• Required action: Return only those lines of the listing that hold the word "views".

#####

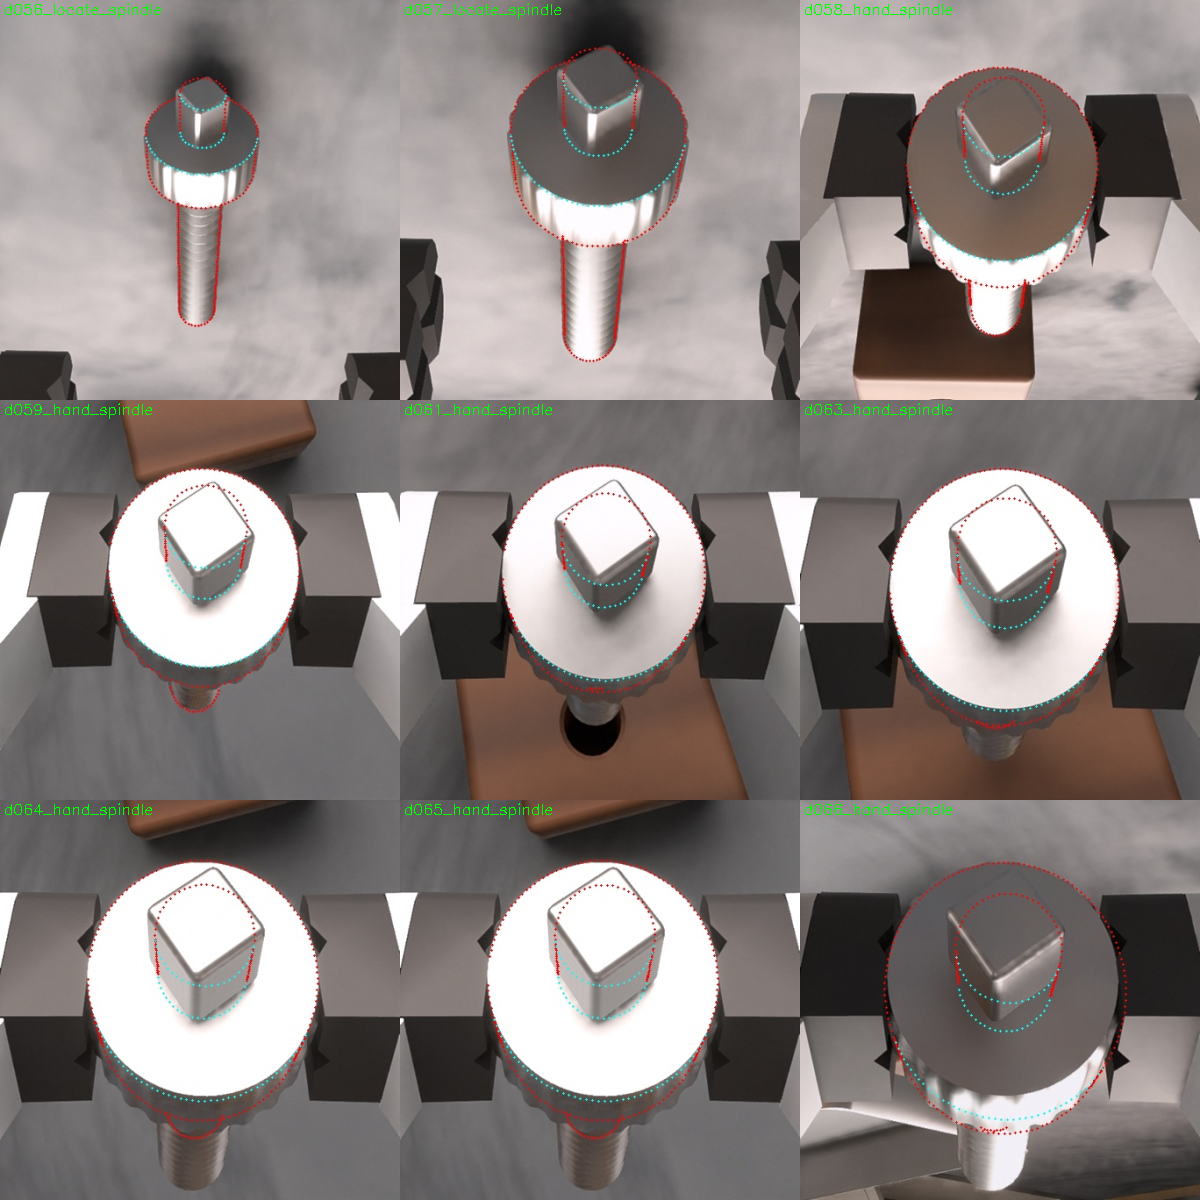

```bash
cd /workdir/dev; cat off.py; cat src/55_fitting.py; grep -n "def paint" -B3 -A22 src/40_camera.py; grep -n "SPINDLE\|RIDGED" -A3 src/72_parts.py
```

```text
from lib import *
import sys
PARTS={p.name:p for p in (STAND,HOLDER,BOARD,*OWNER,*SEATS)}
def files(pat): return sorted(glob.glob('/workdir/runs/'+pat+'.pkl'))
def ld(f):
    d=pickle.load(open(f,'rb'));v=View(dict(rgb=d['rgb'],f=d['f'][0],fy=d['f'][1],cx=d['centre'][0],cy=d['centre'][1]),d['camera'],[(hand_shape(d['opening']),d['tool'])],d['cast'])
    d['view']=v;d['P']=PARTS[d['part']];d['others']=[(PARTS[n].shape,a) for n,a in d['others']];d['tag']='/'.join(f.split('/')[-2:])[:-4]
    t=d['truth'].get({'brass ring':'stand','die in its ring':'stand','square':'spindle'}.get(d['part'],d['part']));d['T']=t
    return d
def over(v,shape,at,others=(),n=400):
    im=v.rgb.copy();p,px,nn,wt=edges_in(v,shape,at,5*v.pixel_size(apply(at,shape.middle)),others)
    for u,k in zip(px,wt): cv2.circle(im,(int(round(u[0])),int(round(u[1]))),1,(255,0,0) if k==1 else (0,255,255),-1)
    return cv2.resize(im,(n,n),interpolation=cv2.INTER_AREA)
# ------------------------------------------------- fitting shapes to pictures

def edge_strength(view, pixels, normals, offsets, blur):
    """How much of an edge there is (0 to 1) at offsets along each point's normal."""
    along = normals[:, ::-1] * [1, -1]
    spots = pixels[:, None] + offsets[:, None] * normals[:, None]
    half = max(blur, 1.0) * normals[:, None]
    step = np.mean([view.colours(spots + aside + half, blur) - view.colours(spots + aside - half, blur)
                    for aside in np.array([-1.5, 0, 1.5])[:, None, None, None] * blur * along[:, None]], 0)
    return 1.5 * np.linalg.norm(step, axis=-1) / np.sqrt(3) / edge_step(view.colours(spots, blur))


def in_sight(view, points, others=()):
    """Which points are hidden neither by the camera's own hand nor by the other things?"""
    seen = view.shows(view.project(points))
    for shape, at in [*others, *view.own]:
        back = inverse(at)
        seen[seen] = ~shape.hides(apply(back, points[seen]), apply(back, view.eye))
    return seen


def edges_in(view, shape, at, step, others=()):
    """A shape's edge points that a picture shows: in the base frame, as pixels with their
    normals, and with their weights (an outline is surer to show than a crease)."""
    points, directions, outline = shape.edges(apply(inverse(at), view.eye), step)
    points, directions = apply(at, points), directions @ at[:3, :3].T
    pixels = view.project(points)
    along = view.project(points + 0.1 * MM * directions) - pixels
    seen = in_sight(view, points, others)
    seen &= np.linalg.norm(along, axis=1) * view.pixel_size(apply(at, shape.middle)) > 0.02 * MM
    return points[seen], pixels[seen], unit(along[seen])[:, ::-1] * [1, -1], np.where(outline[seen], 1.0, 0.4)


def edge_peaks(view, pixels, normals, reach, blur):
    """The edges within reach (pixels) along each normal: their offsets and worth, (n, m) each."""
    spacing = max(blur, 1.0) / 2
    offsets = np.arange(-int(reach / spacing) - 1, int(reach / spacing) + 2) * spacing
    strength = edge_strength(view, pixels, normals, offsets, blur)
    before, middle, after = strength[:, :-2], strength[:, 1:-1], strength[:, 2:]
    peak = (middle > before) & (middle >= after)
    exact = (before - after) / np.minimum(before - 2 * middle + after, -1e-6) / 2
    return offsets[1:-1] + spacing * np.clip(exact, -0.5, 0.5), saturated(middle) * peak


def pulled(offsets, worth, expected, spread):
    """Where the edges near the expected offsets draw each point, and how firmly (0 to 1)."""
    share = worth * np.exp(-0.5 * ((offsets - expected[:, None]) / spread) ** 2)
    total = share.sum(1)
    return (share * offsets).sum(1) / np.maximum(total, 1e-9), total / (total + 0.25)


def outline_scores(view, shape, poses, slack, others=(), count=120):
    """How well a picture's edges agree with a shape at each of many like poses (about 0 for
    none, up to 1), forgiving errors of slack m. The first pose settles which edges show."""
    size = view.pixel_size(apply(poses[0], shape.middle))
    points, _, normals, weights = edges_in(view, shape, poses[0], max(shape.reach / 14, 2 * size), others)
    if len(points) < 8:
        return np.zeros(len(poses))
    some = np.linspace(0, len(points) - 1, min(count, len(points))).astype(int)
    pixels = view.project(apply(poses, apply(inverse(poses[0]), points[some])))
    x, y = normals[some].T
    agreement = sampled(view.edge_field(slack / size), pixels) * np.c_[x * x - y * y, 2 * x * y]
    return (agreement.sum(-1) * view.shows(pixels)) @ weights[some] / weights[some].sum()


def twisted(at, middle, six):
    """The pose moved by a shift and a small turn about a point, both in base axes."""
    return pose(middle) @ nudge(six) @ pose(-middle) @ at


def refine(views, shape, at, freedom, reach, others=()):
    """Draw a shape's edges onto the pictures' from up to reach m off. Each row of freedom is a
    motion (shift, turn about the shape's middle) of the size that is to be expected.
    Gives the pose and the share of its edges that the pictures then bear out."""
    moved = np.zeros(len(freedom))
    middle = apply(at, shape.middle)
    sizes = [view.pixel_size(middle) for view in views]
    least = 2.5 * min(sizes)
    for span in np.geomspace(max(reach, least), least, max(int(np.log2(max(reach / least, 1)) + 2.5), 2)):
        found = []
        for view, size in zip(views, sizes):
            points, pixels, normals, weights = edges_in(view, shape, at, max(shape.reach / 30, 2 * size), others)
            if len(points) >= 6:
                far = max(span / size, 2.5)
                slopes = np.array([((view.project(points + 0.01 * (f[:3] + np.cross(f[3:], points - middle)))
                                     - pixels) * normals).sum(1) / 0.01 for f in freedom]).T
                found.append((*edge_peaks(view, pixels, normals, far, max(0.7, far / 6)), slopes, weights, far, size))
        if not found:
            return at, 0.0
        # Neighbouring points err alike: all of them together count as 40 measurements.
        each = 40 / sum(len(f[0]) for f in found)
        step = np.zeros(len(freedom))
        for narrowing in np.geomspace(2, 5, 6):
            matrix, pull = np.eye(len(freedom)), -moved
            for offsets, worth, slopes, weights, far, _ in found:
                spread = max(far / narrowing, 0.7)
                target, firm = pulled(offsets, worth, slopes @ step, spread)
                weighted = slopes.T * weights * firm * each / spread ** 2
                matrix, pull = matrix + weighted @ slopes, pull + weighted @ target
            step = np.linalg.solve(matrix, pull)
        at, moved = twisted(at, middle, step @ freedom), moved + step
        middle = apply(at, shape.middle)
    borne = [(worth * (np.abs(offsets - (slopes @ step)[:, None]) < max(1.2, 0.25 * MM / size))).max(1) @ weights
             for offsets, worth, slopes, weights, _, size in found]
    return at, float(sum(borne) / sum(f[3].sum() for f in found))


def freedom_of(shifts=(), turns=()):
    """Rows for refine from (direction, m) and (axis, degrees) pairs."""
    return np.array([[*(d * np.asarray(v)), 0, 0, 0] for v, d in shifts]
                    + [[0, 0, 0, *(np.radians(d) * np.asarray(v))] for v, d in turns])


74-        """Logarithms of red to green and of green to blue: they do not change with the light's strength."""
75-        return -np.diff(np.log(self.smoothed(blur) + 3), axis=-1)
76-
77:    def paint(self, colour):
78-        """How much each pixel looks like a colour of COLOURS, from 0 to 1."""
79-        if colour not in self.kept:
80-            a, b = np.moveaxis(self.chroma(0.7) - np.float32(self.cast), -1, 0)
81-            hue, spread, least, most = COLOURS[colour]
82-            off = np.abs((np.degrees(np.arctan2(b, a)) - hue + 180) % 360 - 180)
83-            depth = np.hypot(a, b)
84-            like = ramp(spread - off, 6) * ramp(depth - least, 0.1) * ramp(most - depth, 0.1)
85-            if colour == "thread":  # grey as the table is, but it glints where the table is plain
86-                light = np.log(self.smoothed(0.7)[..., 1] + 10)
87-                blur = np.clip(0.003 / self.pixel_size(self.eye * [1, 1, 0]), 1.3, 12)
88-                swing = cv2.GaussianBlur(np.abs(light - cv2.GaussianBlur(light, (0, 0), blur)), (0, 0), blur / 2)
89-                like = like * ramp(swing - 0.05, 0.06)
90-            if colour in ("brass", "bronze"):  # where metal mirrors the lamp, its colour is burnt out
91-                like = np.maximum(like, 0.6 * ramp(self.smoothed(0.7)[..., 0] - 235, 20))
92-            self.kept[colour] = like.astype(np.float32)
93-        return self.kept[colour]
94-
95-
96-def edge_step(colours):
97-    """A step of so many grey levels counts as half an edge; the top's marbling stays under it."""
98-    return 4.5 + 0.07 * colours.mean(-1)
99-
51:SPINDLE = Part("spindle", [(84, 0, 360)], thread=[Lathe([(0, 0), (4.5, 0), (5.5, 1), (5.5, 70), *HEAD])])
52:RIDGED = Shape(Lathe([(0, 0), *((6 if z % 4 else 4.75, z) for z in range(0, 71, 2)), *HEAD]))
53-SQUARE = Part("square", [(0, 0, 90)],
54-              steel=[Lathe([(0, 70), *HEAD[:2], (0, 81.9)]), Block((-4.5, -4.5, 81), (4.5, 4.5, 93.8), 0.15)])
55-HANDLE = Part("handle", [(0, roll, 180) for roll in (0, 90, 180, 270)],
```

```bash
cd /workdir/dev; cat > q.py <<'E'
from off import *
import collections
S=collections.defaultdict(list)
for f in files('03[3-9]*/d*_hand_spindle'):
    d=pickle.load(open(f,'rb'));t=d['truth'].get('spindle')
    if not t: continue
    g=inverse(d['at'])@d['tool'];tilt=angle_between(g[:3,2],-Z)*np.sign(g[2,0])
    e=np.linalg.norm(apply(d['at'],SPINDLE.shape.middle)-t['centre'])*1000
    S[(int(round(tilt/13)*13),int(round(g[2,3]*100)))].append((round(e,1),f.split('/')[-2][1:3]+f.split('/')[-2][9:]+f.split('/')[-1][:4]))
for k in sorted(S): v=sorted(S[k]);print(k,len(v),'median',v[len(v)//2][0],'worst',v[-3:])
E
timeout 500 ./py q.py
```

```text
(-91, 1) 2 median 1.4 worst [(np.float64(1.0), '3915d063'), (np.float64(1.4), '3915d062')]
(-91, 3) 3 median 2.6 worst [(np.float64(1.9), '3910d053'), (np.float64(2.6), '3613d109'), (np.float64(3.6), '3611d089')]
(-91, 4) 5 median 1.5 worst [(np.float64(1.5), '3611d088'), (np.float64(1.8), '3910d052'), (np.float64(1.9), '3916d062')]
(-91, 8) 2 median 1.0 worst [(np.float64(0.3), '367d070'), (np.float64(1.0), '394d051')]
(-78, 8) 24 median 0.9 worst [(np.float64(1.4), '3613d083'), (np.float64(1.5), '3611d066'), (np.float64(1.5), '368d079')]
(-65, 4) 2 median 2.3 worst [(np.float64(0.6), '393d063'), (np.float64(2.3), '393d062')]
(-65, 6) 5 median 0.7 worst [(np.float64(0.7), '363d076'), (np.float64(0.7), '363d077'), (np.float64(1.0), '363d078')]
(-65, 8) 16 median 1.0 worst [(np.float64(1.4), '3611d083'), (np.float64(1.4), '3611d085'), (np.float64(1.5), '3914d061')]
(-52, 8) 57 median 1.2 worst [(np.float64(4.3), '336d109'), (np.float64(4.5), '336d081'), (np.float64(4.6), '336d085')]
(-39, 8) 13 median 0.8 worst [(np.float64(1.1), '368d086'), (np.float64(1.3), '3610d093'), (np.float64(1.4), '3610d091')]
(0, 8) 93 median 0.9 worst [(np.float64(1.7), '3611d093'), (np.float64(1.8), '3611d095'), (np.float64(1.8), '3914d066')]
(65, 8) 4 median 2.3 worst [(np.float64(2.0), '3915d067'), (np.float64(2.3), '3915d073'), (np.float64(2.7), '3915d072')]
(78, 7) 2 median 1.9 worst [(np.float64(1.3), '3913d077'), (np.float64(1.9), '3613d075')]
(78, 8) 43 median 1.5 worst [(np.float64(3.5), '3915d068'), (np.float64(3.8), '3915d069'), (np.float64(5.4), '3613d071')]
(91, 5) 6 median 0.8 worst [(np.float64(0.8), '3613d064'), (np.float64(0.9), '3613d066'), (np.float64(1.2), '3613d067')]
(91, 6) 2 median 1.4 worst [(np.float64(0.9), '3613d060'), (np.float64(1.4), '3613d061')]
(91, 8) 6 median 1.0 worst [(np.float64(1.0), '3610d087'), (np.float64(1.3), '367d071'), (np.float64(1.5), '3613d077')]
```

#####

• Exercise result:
def refine(views, shape, at, freedom, reach, others=()):
    sizes = [view.pixel_size(middle) for view in views]
        for view, size in zip(views, sizes):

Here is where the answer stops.